Personalized medicine, the application of genomic and molecular data to better target disease states, has been defined as a novel therapeutic concept for over a decade. At CHI’s “Molecular Medicine Tri Conference,” held recently in San Francisco, presenters demonstrated how the early promise of personalized medicine in cancer molecular diagnostics is now being realized.
Tumor model development has three specific challenges—genetic alterations, correct tissue context, and variation—all important in matching up drug response and genetic context. Current xenograft models have variation and alterations but are typically not well characterized. To address these shortcomings, AVEO Pharmaceuticals created a population-based tumor model system based on human-in-mouse tissue transgenic human tumors that feature naturally occurring tumor variation akin to that observed in human tumor populations. The consequence is that tumors vary from one to another, just like human tumors.
“Cell-line derived xenografts have not been good predictors of response in the clinic and, therefore, present big challenges for biomarker discovery,” said Min Wu, Ph.D., principal scientist. “There is a substantial need in oncology for preclinical models that better replicate human cancer. The field is watching closely to see how biomarkers discovered in these new models translate into humans.”
Noninvasive Disease Detection
According to Jack Leonard, president of technology commercialization at febit, the ability to assay all known miRNAs is key to finding valuable cancer biomarkers. “A readily apparent disadvantage for a single biomarker is low sensitivity. One of the best known biomarkers is prostate-specific antigen (PSA). When PSA is present at a typical threshold value of 4 ng/mL of blood, your sensitivity is only 20 percent—which is clearly not a good number because you are only detecting 20 percent of the cancers that are present.”
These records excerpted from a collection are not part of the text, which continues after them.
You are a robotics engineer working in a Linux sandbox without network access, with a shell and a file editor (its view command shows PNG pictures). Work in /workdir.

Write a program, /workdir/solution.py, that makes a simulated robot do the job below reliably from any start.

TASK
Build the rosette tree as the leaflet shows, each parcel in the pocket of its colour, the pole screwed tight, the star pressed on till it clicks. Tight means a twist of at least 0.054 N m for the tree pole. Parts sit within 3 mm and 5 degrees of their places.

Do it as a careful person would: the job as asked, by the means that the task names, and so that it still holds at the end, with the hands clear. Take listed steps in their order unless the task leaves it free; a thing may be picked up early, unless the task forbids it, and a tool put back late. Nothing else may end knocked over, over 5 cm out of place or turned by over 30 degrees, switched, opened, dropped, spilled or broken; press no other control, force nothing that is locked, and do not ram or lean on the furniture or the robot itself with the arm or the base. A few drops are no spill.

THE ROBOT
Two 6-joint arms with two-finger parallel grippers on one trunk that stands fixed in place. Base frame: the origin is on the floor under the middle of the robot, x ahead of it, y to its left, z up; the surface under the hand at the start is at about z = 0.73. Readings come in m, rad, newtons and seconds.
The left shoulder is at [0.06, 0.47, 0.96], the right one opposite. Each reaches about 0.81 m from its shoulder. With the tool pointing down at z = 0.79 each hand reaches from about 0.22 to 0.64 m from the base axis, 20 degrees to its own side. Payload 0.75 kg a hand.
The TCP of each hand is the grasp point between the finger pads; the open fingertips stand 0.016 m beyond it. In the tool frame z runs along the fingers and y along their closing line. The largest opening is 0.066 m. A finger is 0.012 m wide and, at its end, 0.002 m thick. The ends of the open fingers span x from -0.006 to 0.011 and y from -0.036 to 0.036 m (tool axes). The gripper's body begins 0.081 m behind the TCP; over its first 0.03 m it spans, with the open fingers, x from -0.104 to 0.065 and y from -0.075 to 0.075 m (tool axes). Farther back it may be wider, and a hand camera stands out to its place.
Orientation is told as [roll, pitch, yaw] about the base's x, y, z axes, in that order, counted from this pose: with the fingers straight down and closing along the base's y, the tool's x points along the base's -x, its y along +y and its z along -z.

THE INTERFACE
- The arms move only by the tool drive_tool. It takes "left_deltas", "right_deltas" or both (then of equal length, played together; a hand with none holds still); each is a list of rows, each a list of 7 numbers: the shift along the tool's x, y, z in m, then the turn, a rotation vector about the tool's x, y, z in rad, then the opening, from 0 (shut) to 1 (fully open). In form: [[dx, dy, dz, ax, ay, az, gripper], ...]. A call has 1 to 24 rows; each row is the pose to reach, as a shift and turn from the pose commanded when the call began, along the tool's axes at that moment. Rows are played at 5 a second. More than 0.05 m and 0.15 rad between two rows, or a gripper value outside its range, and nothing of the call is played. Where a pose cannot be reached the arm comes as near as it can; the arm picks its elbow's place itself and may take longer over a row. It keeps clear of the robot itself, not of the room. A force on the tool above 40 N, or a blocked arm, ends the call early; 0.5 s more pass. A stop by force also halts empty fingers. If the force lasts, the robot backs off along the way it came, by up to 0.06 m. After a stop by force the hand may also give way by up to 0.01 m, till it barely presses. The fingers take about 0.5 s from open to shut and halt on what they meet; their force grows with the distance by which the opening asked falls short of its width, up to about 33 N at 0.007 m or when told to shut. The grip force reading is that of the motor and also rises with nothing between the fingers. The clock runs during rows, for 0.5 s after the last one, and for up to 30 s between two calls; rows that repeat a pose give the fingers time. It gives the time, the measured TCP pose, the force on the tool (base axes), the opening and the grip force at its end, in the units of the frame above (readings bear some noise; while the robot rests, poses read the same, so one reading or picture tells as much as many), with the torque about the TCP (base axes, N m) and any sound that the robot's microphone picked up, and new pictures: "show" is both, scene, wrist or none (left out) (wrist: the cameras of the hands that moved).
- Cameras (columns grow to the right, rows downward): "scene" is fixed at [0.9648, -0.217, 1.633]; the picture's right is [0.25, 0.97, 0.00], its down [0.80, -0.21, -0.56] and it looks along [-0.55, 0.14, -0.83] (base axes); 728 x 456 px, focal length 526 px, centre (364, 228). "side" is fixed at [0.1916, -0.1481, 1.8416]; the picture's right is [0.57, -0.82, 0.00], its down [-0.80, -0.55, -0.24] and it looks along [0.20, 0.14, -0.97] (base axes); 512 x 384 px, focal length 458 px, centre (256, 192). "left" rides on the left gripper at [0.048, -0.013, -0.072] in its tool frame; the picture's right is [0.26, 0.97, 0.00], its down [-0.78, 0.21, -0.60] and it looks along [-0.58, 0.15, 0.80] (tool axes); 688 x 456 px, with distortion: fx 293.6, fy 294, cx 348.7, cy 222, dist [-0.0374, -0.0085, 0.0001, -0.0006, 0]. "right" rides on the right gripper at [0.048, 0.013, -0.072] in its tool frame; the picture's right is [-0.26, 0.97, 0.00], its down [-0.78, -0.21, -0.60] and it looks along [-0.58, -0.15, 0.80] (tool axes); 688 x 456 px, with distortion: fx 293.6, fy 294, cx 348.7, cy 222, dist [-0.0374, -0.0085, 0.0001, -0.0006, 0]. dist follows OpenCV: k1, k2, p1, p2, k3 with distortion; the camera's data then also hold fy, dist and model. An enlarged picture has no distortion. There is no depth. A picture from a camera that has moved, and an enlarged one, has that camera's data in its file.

Historically, Dr. Leonard noted that research has moved forward with many people working on problems independently, typically with one laboratory working with a particular biomarker, while another lab might be working on the same biomarker with a different protocol.
“One problem is that biomarker discovery was not sufficiently standardized, and different laboratories were using different methods,” he explained. “We’ve created an automated approach applying a microfluidic polymerase extension assay (MPEA) for all known human miRNAs and controlling for all the nonbiological variables. We assay biomarkers and samples simultaneously, but hold the other things constant by using the same technology platform. This allows us to do large and well-controlled studies to identify the most informative miRNA signatures.”
Dr. Leonard said that febit’s noninvasive diagnostic assay was specifically designed for the integrated detection of a broad panel of diseases and is well suited for high sample throughput at low cost. “Our sensitivity and specificity for prostate cancer are greater than 95 percent.”
Dr. Leonard also explained the benefits of the Geniom RT Analyzer platform. “We have advantages over other miRNA-expression profiling techniques—the way we manufacture the biochips using light-directed oligonucleotide synthesis, we can turn around new designs quickly. Automation and flexibility are important features of Geniom technology, as this gives clinical researchers the reproducible performance they need to add new results to their growing database on their disease, and the ability to easily change content as more miRNAs are discovered.”
One of the other advantages of the platform is that samples can be collected with minimal discomfort—a blood draw is sufficient to isolate total RNA from the sample and hybridize miRNA onto the biochip. “We hope that this will eventually be used by doctors, but for right now it is more of a clinical research tool—it might be a number of years before this is used as a diagnostic platform.”
Jianfeng Xu, M.D., Dr.PH, professor at Wake Forest University School of Medicine, discussed three types of prostate cancer related to genetic variants that have been found from genome-wide association studies, including those associated with overall prostate cancer risk, aggressive prostate cancer risk, and higher baseline PSA levels.
“We are trying to find genetic markers associated with aggressive cancer,” Dr. Xu said. “The current inability to accurately distinguish risk for life-threatening, aggressive prostate cancer from the overwhelming majority of slow-growing cases creates a treatment dilemma.”
There has been great progress in this field in terms of identifying the SNPs associated with cancer risk, he noted. In the past three years, for instance, 30 SNPs have been identified. And those 30 are consistently validated in studies of European descents.
While researchers, including Dr. Xu’s team, have identified multiple genetic variants associated with the risk of developing prostate cancer in the first place, until now there have been no genetic factors associated with disease aggressiveness. Based on existing evidence that some men are genetically predisposed to developing aggressive prostate cancer, the researchers hypothesized that inherited genetic variants exist that could be used as markers to identify these men at an early, curable stage of disease.
The researchers identified a genetic variant (rs4054823) that was associated with a 25% higher risk of developing aggressive disease. “A single variant with a moderate effect such as this is unlikely to be sufficient on its own at predicting risk for aggressive prostate cancer,” explained Dr. Xu. “But its identification is significant because it indicates that variants predisposing men to aggressive disease exist in the genome. Knowing your risk to prostate cancer is important. But knowing whether you likely develop lethal cancer versus indolent cancer is more important.”